Last week, US President Donald Trump’s inflammatory address at the United Nations General Assembly made headlines. In his remarks, he lambasted the organization as full of “empty letters and empty words.” This sentiment is echoed by many Americans, especially conservatives. According to a recent Gallup Poll, 63% of Americans say that the UN is doing a poor job. However, public opinion is divided along party lines. 73% of Republicans, compared to 48% of Democrats, believe the UN does a poor job.
These feelings reflect a tumultuous relationship between the US and the UN since its inception. Ronald Reagan pulled funding from the World Health Organization (WHO) following the emergence of the HIV/AIDs crisis. George W. Bush withheld funding to the UN Population Fund, citing alleged contributions to coercive abortions in China. And most recently, Trump withdrew the US from several UN organizations — WHO, the Human Rights Council (UNHRC), and the United Nations Educational, Scientific, and Cultural Organization (UNESCO). Conservatives most often cite inefficiency as the reason for this recurring pattern of distrust in the UN, but this begs the question: what is the purpose of the United Nations? I make the case that the UN’s purpose is different from what many people think, and that it is surprisingly effective at carrying it out.
In order to determine the functionality and subsequent effectiveness of the UN, it is first necessary to understand what its purpose is. Despite the president claiming that the UN is full of “empty words,” the UN was never intended to act as a unitary global government with the authority to unilaterally intervene and discipline its member-states. Rather, it was founded to serve as a multilateral forum where states could air grievances, negotiate differences, and coordinate action without resorting to warfare. The UN Charter emphasizes diplomacy, conflict prevention, and international cooperation — not unilateral enforcement. In that sense, speeches, resolutions, and debates are not signs of weakness or inefficiency, but fundamental components of its design. The UN acts as a political space for dialogue where none might otherwise exist.

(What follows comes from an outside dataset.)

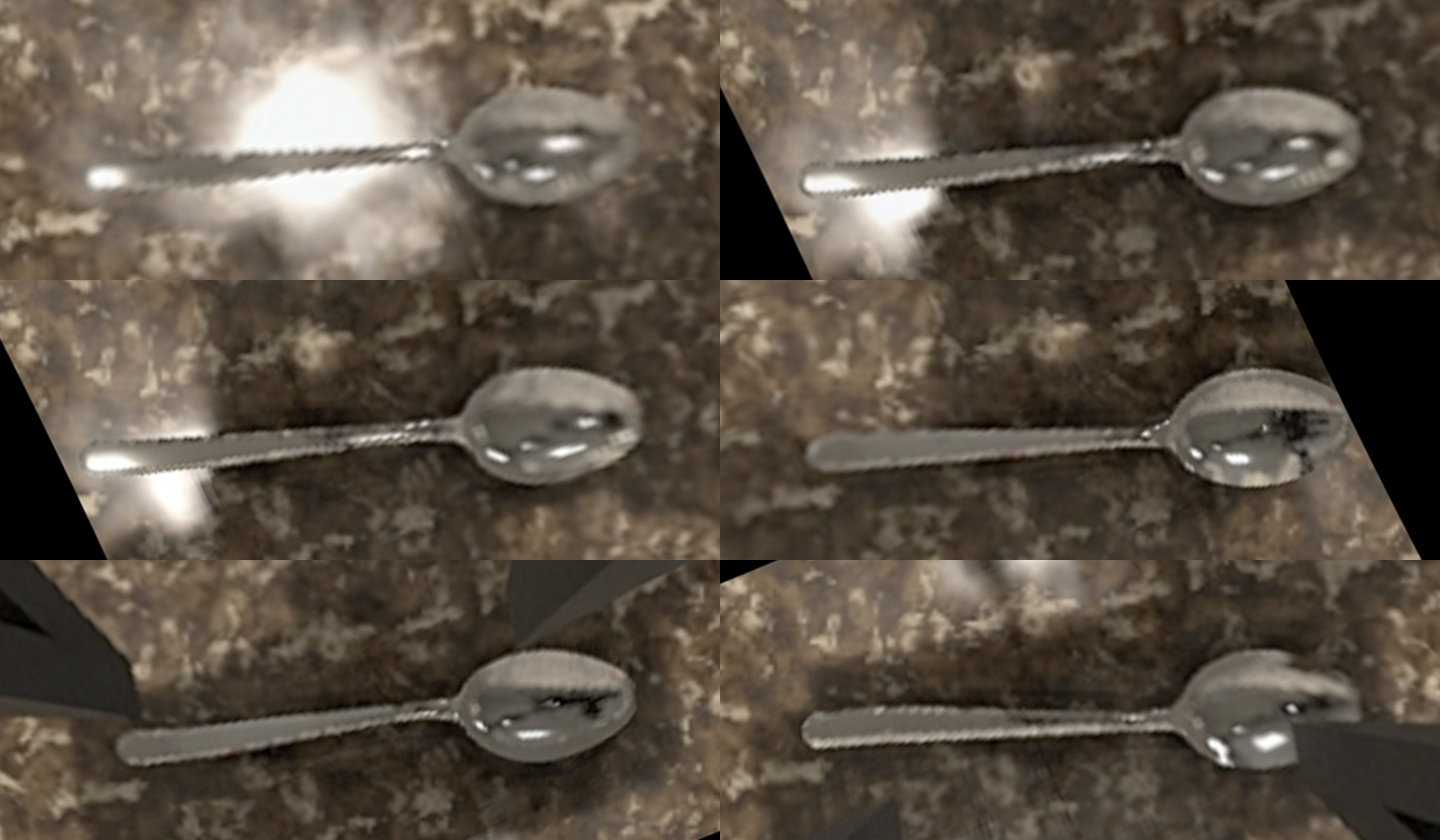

However, the UN is not only a forum, but also an actor in itself. It may not stop wars well, but it excels at the actions it was intended for. In reality, thousands of UN personnel work every day to prevent famine, distribute vaccines, manage refugee flows, monitor elections, and coordinate disaster relief. Agencies like the World Food Programme (WFP), United Nations Children’s Fund (UNICEF), and the Office of the High Commissioner for Refugees (UNHCR) operate in some of the most volatile regions of the world, and with impressive scale. In 2023 alone, the World Food Programme assisted over 150 million people facing hunger and malnutrition. UNICEF has helped immunize nearly half of the world’s children, drastically reducing preventable childhood diseases. These are not abstract promises or “empty words,” but concrete, measurable outcomes that improve and save lives.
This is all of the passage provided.